Alex Skeel: Domestic abuse survivor was 'days from death'

This woman clearly had a psychological and manipulative hold over the guy, it wouldn't have been as easy as "walking away". These types of people are master manipulators and more than likely had him thinking he was in the wrong.

While it's easy for somebody who is mentally stable to walk away, this guy clearly wasn't at the time of abuse.
 
I agree with the people who say he should have known better. Whilst being subjected to it wasn't his fault it was totally in within his power to stop it.
People who side with the cool right wing attitude are no better than sheep... He knew what was happening to him, he just didn't want to face up to it. Totally within his power and strength to go out and get his own food, see his own family or stop her from hurting him.

I think it's great that you're in a position where you can be so naive and clueless about DV. Unfortunately, not everybody is in that position. What you're saying is akin to someone suggesting that depression can be cured by just "cheering up". Alas, both are substantially more complex than you know.
 
I People who side with the cool right wing attitude are no better than sheep... He knew what was happening to him, he just didn't want to face up to it. Totally within his power and strength to go out and get his own food, see his own family or stop her from hurting him.


Wait what? What your describing there is the classic "right wing" (right as in old fashioned guy int he pub meaning here) view that DV victims are themselves responsible.
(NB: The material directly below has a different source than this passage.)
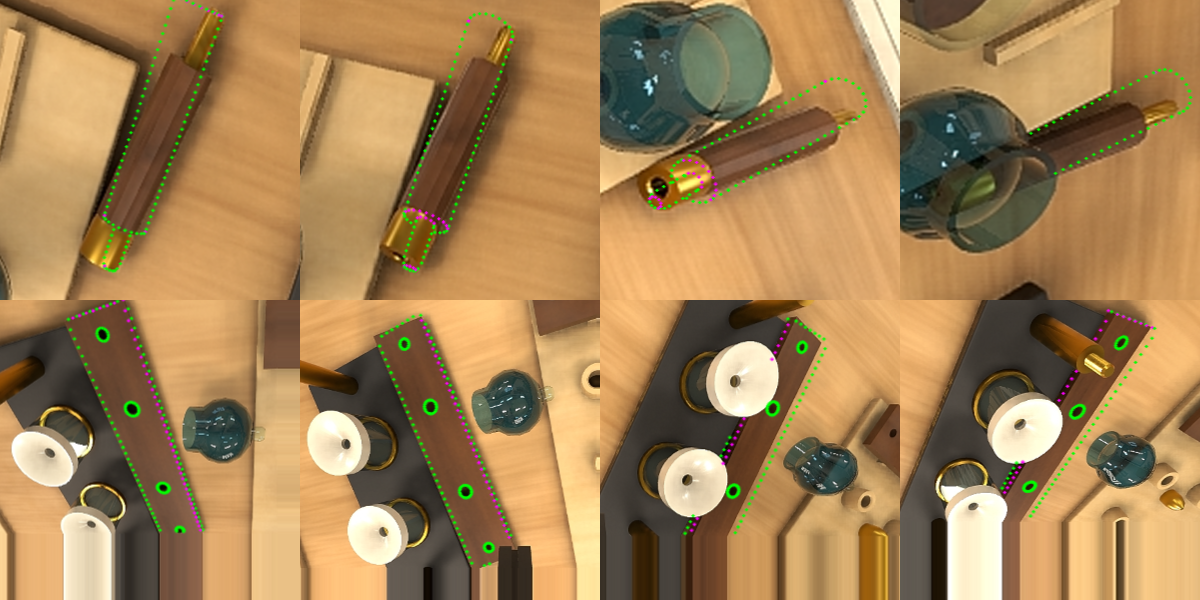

Not sure how accepting that dv victims are coerced and controler is right wing.


What's funny though is what you say is pretty kuch the opposite of pretty much all human evidence.

Abused people of all background and tyoes of abuse always find it hard to leave thier abusers
 
I think it's great that you're in a position where you can be so naive and clueless about DV. Unfortunately, not everybody is in that position. What you're saying is akin to someone suggesting that depression can be cured by just "cheering up". Alas, both are substantially more complex than you know.

Indeed. Soon as the word 'sheep' came up, I stopped reading.

People who have such a pathetically limited viewpoint of such immeasurably complicated personal problems like this just aren't worth listening to.
 
I think it's great that you're in a position where you can be so naive and clueless about DV. Unfortunately, not everybody is in that position. What you're saying is akin to someone suggesting that depression can be cured by just "cheering up". Alas, both are substantially more complex than you know.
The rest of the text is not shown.